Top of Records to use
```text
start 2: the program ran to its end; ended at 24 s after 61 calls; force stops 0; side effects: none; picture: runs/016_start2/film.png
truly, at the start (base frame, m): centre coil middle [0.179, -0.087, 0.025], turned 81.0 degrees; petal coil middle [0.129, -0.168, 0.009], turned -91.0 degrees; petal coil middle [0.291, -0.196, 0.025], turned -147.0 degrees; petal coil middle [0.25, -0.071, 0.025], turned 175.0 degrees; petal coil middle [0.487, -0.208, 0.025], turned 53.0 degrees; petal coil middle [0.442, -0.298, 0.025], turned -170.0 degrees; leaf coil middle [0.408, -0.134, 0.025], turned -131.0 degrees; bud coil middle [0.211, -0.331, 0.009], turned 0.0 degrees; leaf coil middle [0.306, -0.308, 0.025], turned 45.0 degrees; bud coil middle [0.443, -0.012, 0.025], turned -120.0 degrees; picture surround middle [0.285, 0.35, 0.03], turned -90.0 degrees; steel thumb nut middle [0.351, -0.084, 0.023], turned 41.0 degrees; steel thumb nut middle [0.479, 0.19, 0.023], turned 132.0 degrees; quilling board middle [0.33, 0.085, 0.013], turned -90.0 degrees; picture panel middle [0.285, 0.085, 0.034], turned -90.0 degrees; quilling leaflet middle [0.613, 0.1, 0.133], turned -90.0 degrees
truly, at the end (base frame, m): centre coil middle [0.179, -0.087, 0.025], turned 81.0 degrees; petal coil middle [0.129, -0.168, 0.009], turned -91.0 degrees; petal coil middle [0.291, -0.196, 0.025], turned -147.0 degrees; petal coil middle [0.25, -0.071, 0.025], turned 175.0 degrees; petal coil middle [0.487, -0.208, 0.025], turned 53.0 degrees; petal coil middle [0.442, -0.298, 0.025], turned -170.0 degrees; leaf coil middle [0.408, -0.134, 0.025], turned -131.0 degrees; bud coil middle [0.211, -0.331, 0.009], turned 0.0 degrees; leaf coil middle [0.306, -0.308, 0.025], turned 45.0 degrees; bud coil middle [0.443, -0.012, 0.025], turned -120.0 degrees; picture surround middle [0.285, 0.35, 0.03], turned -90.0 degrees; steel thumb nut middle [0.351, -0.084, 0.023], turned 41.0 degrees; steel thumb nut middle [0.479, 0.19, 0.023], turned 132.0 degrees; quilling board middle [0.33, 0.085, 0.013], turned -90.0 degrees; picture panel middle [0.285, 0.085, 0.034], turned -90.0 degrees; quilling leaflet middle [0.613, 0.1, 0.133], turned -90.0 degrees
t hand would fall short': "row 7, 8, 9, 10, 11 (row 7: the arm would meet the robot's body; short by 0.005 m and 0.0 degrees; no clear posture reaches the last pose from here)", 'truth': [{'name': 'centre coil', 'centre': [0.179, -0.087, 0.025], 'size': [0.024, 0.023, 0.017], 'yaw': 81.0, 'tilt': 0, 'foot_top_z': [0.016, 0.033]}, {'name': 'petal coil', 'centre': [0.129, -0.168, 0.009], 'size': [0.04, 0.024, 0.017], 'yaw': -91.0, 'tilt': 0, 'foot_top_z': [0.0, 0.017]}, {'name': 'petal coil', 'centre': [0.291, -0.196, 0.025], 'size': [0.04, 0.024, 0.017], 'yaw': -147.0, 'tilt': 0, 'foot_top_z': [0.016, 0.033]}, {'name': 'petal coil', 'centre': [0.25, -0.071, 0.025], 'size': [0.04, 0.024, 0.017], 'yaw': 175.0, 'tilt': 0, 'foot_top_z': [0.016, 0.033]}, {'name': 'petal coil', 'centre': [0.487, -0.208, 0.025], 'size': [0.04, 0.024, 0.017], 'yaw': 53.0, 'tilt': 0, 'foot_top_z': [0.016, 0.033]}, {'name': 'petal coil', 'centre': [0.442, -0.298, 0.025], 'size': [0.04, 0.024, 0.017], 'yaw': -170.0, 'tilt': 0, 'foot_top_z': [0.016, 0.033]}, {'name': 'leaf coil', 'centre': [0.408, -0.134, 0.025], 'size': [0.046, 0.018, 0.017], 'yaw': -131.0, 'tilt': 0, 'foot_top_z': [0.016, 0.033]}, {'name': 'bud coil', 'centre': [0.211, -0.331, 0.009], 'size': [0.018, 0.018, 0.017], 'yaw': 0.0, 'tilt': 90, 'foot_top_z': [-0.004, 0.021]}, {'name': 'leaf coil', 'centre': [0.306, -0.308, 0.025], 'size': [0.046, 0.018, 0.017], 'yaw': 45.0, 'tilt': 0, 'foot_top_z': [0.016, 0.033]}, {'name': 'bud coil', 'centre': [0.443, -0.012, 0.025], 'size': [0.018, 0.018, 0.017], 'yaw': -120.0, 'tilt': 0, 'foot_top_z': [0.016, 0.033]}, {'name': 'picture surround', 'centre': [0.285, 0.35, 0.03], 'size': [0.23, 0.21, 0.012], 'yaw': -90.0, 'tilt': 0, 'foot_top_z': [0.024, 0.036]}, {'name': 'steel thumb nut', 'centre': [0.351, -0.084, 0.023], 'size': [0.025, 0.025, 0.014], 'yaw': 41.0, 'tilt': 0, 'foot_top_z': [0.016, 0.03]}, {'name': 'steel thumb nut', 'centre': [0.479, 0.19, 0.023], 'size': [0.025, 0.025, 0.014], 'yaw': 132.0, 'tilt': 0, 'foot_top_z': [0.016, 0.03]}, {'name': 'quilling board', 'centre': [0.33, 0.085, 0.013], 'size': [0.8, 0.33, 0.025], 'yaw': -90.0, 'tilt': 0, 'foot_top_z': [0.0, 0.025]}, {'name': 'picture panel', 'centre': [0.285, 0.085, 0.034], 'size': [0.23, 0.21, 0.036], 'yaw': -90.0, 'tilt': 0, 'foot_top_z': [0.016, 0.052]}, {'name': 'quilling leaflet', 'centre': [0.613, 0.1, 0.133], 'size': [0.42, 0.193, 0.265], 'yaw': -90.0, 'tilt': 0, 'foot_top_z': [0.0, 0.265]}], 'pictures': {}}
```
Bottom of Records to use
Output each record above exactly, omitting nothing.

```text
start 2: the program ran to its end; ended at 24 s after 61 calls; force stops 0; side effects: none; picture: runs/016_start2/film.png
truly, at the start (base frame, m): centre coil middle [0.179, -0.087, 0.025], turned 81.0 degrees; petal coil middle [0.129, -0.168, 0.009], turned -91.0 degrees; petal coil middle [0.291, -0.196, 0.025], turned -147.0 degrees; petal coil middle [0.25, -0.071, 0.025], turned 175.0 degrees; petal coil middle [0.487, -0.208, 0.025], turned 53.0 degrees; petal coil middle [0.442, -0.298, 0.025], turned -170.0 degrees; leaf coil middle [0.408, -0.134, 0.025], turned -131.0 degrees; bud coil middle [0.211, -0.331, 0.009], turned 0.0 degrees; leaf coil middle [0.306, -0.308, 0.025], turned 45.0 degrees; bud coil middle [0.443, -0.012, 0.025], turned -120.0 degrees; picture surround middle [0.285, 0.35, 0.03], turned -90.0 degrees; steel thumb nut middle [0.351, -0.084, 0.023], turned 41.0 degrees; steel thumb nut middle [0.479, 0.19, 0.023], turned 132.0 degrees; quilling board middle [0.33, 0.085, 0.013], turned -90.0 degrees; picture panel middle [0.285, 0.085, 0.034], turned -90.0 degrees; quilling leaflet middle [0.613, 0.1, 0.133], turned -90.0 degrees
truly, at the end (base frame, m): centre coil middle [0.179, -0.087, 0.025], turned 81.0 degrees; petal coil middle [0.129, -0.168, 0.009], turned -91.0 degrees; petal coil middle [0.291, -0.196, 0.025], turned -147.0 degrees; petal coil middle [0.25, -0.071, 0.025], turned 175.0 degrees; petal coil middle [0.487, -0.208, 0.025], turned 53.0 degrees; petal coil middle [0.442, -0.298, 0.025], turned -170.0 degrees; leaf coil middle [0.408, -0.134, 0.025], turned -131.0 degrees; bud coil middle [0.211, -0.331, 0.009], turned 0.0 degrees; leaf coil middle [0.306, -0.308, 0.025], turned 45.0 degrees; bud coil middle [0.443, -0.012, 0.025], turned -120.0 degrees; picture surround middle [0.285, 0.35, 0.03], turned -90.0 degrees; steel thumb nut middle [0.351, -0.084, 0.023], turned 41.0 degrees; steel thumb nut middle [0.479, 0.19, 0.023], turned 132.0 degrees; quilling board middle [0.33, 0.085, 0.013], turned -90.0 degrees; picture panel middle [0.285, 0.085, 0.034], turned -90.0 degrees; quilling leaflet middle [0.613, 0.1, 0.133], turned -90.0 degrees
t hand would fall short': "row 7, 8, 9, 10, 11 (row 7: the arm would meet the robot's body; short by 0.005 m and 0.0 degrees; no clear posture reaches the last pose from here)", 'truth': [{'name': 'centre coil', 'centre': [0.179, -0.087, 0.025], 'size': [0.024, 0.023, 0.017], 'yaw': 81.0, 'tilt': 0, 'foot_top_z': [0.016, 0.033]}, {'name': 'petal coil', 'centre': [0.129, -0.168, 0.009], 'size': [0.04, 0.024, 0.017], 'yaw': -91.0, 'tilt': 0, 'foot_top_z': [0.0, 0.017]}, {'name': 'petal coil', 'centre': [0.291, -0.196, 0.025], 'size': [0.04, 0.024, 0.017], 'yaw': -147.0, 'tilt': 0, 'foot_top_z': [0.016, 0.033]}, {'name': 'petal coil', 'centre': [0.25, -0.071, 0.025], 'size': [0.04, 0.024, 0.017], 'yaw': 175.0, 'tilt': 0, 'foot_top_z': [0.016, 0.033]}, {'name': 'petal coil', 'centre': [0.487, -0.208, 0.025], 'size': [0.04, 0.024, 0.017], 'yaw': 53.0, 'tilt': 0, 'foot_top_z': [0.016, 0.033]}, {'name': 'petal coil', 'centre': [0.442, -0.298, 0.025], 'size': [0.04, 0.024, 0.017], 'yaw': -170.0, 'tilt': 0, 'foot_top_z': [0.016, 0.033]}, {'name': 'leaf coil', 'centre': [0.408, -0.134, 0.025], 'size': [0.046, 0.018, 0.017], 'yaw': -131.0, 'tilt': 0, 'foot_top_z': [0.016, 0.033]}, {'name': 'bud coil', 'centre': [0.211, -0.331, 0.009], 'size': [0.018, 0.018, 0.017], 'yaw': 0.0, 'tilt': 90, 'foot_top_z': [-0.004, 0.021]}, {'name': 'leaf coil', 'centre': [0.306, -0.308, 0.025], 'size': [0.046, 0.018, 0.017], 'yaw': 45.0, 'tilt': 0, 'foot_top_z': [0.016, 0.033]}, {'name': 'bud coil', 'centre': [0.443, -0.012, 0.025], 'size': [0.018, 0.018, 0.017], 'yaw': -120.0, 'tilt': 0, 'foot_top_z': [0.016, 0.033]}, {'name': 'picture surround', 'centre': [0.285, 0.35, 0.03], 'size': [0.23, 0.21, 0.012], 'yaw': -90.0, 'tilt': 0, 'foot_top_z': [0.024, 0.036]}, {'name': 'steel thumb nut', 'centre': [0.351, -0.084, 0.023], 'size': [0.025, 0.025, 0.014], 'yaw': 41.0, 'tilt': 0, 'foot_top_z': [0.016, 0.03]}, {'name': 'steel thumb nut', 'centre': [0.479, 0.19, 0.023], 'size': [0.025, 0.025, 0.014], 'yaw': 132.0, 'tilt': 0, 'foot_top_z': [0.016, 0.03]}, {'name': 'quilling board', 'centre': [0.33, 0.085, 0.013], 'size': [0.8, 0.33, 0.025], 'yaw': -90.0, 'tilt': 0, 'foot_top_z': [0.0, 0.025]}, {'name': 'picture panel', 'centre': [0.285, 0.085, 0.034], 'size': [0.23, 0.21, 0.036], 'yaw': -90.0, 'tilt': 0, 'foot_top_z': [0.016, 0.052]}, {'name': 'quilling leaflet', 'centre': [0.613, 0.1, 0.133], 'size': [0.42, 0.193, 0.265], 'yaw': -90.0, 'tilt': 0, 'foot_top_z': [0.0, 0.265]}], 'pictures': {}}
```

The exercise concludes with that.